Изменения в судьбе Бегунова не сопровождались таким шумом, хотя тоже отдавали политикой. Он покинул передовые ряды КПСС и сменил службу в милиции на более мирную профессию. «Партия у нас совершенно безбожно грабит людей. Я в период сдачи партбилета посмотрел, сколько примерно денег отдал за эти годы — у-у! кошмар! — просто взял и отдал кому-то, непонятно кому и за что. Я по разным парторганизациям потусовался, на учёт не вставал, а потом просто взял и написал заявление. Можно было перед уходом сделать политический выпад, крикнуть что-нибудь вроде „А-а, шакалы!“, но зачем это всё надо? И так подобных акций хватало» — рассказывал беспартийный Бегунов в 1989 году.
Уйти из милиции оказалось гораздо труднее, чем от коммунистов. У старшего сержанта Бегунова кончился пятилетний контракт, и он уже считал себя лицом гражданским. Как и положено такому лицу, на календарь он обращал мало внимания. И случайно переработал лишний месяц. Милицейское руководство, поощряя такое рвение, автоматически продлило контракт ещё на два года и наотрез отказалось увольнять столь ценного кадра. Бегунов начал психическую атаку на командование. Он отпустил бороду, построил из форменных брюк галифе и в таком партизанском виде патрулировал улицу Свердлова. Старушки уже не просили у него помощи — карабасоподобный милиционер казался им страшнее хулиганов. Но и начальство пошло на принцип и вольную Бегунову не выписывало. По счастью, как раз в это время в Свердловске активизировалось строительство метро, и тех, кто вербовался в проходчики, полагалось увольнять откуда бы то ни было. Против метро милиция оказалась бессильна. В шахте Вова проработал пару месяцев, а потом Шахрин перетащил его в свою бригаду. И начал Бегунов работать по полученной в техникуме специальности. В коллектив он влился идеально.
Тяга одногруппников к ярким событиям в жизни захватила и Нифантьева.
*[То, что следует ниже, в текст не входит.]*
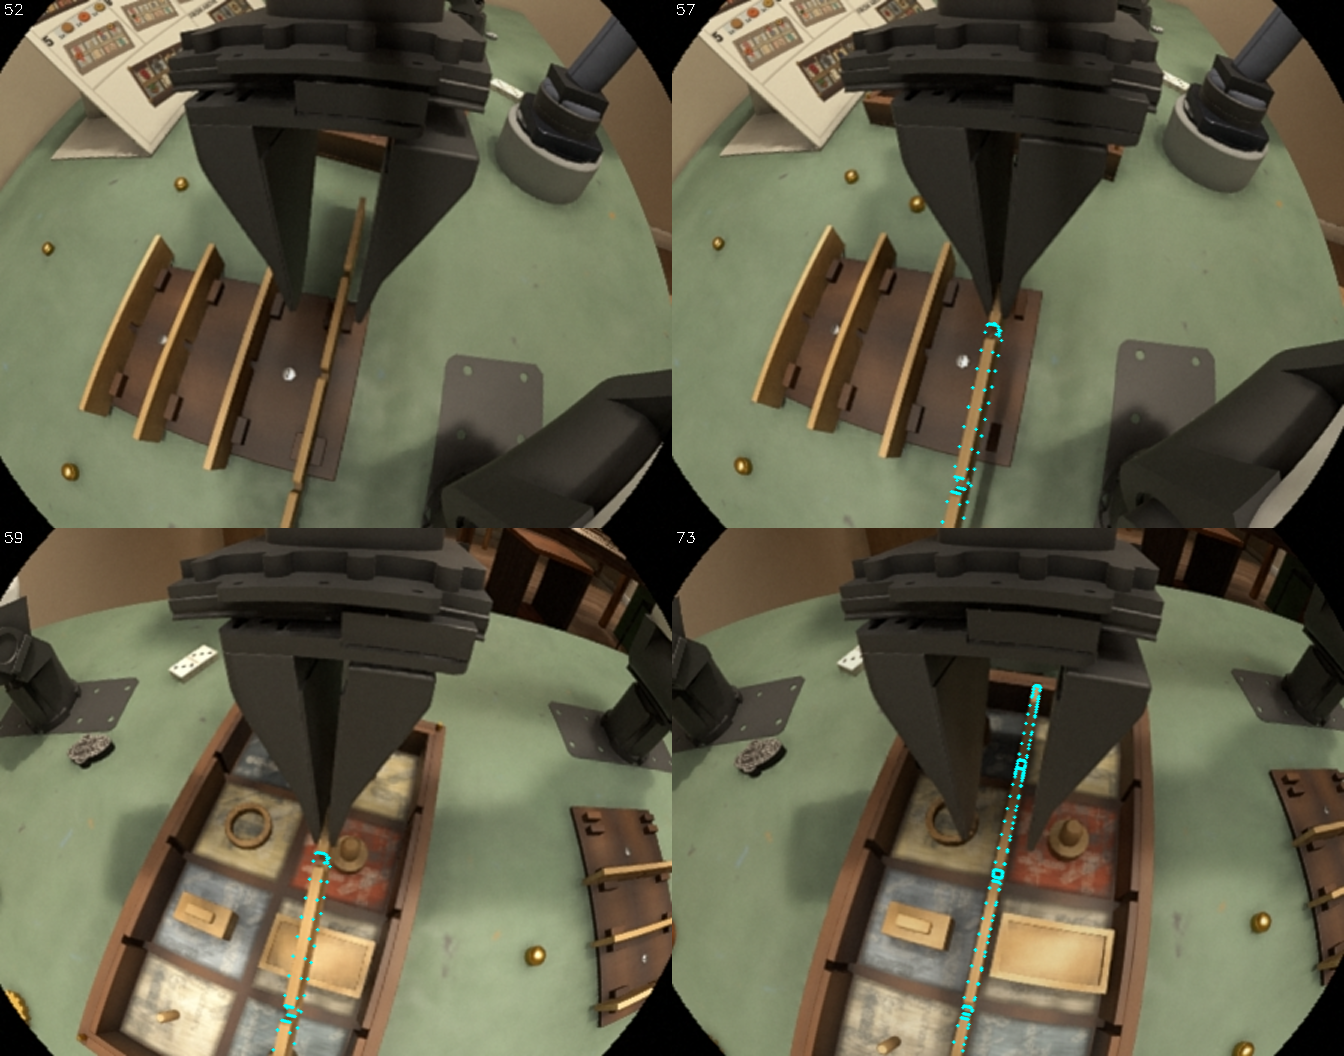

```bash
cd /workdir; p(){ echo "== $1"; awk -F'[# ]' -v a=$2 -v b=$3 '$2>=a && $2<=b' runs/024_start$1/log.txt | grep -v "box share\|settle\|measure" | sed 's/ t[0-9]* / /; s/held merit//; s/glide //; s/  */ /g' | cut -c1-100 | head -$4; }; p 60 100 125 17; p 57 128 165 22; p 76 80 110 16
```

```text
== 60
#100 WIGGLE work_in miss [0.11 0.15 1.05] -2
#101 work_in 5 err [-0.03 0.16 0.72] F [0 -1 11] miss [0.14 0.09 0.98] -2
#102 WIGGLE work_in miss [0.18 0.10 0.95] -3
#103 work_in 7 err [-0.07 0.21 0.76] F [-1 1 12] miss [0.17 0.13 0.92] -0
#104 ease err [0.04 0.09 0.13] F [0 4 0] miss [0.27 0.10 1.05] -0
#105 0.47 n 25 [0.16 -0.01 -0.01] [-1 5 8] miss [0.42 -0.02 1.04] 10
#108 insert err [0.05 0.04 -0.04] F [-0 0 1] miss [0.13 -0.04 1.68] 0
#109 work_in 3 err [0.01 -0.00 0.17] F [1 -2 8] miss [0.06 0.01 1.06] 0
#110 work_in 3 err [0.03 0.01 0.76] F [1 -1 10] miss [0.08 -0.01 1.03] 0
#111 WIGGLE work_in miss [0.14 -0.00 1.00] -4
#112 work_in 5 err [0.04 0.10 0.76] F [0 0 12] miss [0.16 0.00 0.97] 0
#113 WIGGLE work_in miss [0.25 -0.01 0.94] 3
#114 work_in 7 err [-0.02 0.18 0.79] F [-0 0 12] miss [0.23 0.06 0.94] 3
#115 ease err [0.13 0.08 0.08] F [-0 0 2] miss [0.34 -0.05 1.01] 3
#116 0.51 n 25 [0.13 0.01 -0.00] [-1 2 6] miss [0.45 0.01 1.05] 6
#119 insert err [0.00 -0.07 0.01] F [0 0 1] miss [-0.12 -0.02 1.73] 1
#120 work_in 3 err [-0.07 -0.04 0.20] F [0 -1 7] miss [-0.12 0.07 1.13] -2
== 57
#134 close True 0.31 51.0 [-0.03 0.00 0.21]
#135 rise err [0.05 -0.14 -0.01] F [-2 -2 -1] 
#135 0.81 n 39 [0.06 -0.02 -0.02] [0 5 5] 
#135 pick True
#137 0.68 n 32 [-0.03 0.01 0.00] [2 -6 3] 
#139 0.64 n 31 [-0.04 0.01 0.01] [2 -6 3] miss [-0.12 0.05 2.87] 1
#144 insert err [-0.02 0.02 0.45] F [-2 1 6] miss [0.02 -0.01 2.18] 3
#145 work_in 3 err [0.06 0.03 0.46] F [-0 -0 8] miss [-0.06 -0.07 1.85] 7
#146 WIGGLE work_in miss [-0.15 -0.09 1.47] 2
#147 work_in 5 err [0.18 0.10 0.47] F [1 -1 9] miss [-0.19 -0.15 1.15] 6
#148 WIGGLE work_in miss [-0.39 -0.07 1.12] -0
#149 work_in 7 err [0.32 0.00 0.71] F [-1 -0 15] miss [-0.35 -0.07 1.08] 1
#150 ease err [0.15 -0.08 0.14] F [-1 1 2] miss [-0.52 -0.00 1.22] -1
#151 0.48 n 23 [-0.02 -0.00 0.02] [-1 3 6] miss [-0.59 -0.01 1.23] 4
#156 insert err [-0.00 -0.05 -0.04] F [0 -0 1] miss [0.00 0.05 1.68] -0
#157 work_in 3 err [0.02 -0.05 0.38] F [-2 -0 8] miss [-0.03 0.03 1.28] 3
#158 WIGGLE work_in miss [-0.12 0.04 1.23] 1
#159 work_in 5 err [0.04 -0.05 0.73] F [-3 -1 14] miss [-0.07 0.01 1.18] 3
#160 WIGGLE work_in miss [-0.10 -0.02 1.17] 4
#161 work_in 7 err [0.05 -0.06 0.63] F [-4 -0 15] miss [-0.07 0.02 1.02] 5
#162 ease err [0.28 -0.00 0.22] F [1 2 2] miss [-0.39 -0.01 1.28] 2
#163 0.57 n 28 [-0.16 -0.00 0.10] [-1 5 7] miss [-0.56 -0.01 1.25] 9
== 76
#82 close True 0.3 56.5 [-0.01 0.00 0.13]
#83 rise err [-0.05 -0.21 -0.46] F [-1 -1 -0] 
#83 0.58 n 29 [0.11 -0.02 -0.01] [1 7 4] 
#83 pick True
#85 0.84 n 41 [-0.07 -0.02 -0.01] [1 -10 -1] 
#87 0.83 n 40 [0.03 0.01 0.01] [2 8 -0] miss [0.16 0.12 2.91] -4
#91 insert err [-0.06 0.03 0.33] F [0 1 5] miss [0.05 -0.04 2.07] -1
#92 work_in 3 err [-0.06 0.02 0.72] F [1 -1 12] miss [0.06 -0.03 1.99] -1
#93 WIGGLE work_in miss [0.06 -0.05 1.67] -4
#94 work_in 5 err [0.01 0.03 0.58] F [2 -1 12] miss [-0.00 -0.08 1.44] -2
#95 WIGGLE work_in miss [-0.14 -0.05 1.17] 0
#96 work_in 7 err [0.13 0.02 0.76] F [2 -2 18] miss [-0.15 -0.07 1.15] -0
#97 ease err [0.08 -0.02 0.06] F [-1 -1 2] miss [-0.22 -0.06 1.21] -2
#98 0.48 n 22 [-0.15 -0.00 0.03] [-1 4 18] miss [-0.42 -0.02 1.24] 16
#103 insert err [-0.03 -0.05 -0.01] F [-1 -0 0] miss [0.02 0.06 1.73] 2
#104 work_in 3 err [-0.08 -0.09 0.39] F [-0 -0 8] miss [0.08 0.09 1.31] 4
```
Он, правда, обошёлся без политики, просто бросил учёбу в музучилище: «Это отлично подействовало на меня. Там, на мой взгляд, кроме теории музыки и специальности, все предметы — история партии, физкультура и тому подобные — никчёмные». Расплевавшись со студенчеством, Антон устроился грузчиком в хлебный магазин.
Гастролировать приходилось только по выходным, стараясь успеть на работу в понедельник утром. Но даже при таком графике удавалось совершать дальние вылазки. 9 июля «Чайф» нагрянул на рижский рок-фестиваль. Уральцы вызвали сперва холодное недоумение прибалтов, затем потепление, аплодисменты и овации. Посталкогольное пошатывание Антона было интеллигентно истолковано латышами как особый уральский шарм. Когда после концерта музыканты подошли к пульту, чтобы поблагодарить хозяев аппарата за отличный звук, главный звукоинженер фестиваля, флегматично сматывая провода, с очаровательным акцентом вежливо ответил: «Кто как играет, тот так и звучит». «Чайф» увёз домой первый приз, что в Свердловском рок-клубе восприняли как само собой разумеющееся.
За полтора года, прошедшие после «Субботним вечером…» незаписанных песен накопилось столько, что они не влезли бы даже в самый длинный альбом. Не мудрствуя лукаво, «Чайф» решил делать сразу два. Для столь ответственной работы собирали инструментарий со всего города. Например, Бегунов одолжил электрическую гитару у Егора Белкина. Впрочем, подобная взаимовыручка была в порядке вещей. Шахрин и сам давал другим группам для записи свою 12-струнную гитару: «В столицах многие рассуждали про уникальный свердловский звук. Эта уникальность складывалась от бедности. Все знали, что друг у друга есть, и использовали на записях одни и те же инструменты. Все пели в один микрофон „Shure“, принадлежавший Бутусову, просили на запись „Fender“ Димы Умецкого. Откуда уж тут взяться большому разнообразию звучания? Оттенки саунда зависели от того, где ты записывался, кто тебя записывал, какой у тебя был пульт. Если был пульт „Карат“ — это был один звук, „Электроника“ — другой».
Изгнанный с постоянной базы «Чайф» на время записи примостился в подвале Дома культуры фабрики «Уралобувь». Помещение мало походило на студию. Эхо, гулявшее по закоулкам обувного подземелья, ещё и усиливали искусственно. Шахрин посмеивается над восхищениями по поводу «настоящего гаражного звучания» «Дерьмонтина» и «Дули с маком»: «Секрет простой — у нас был единственный ревербератор, „Tesla“, и через него писалось всё: барабаны, голос, гитары. Отсюда этот тазиковый звук, кажется, что вся группа играет в гигантском тазике. Но саунд ведь оригинальный, он ни на что не похож».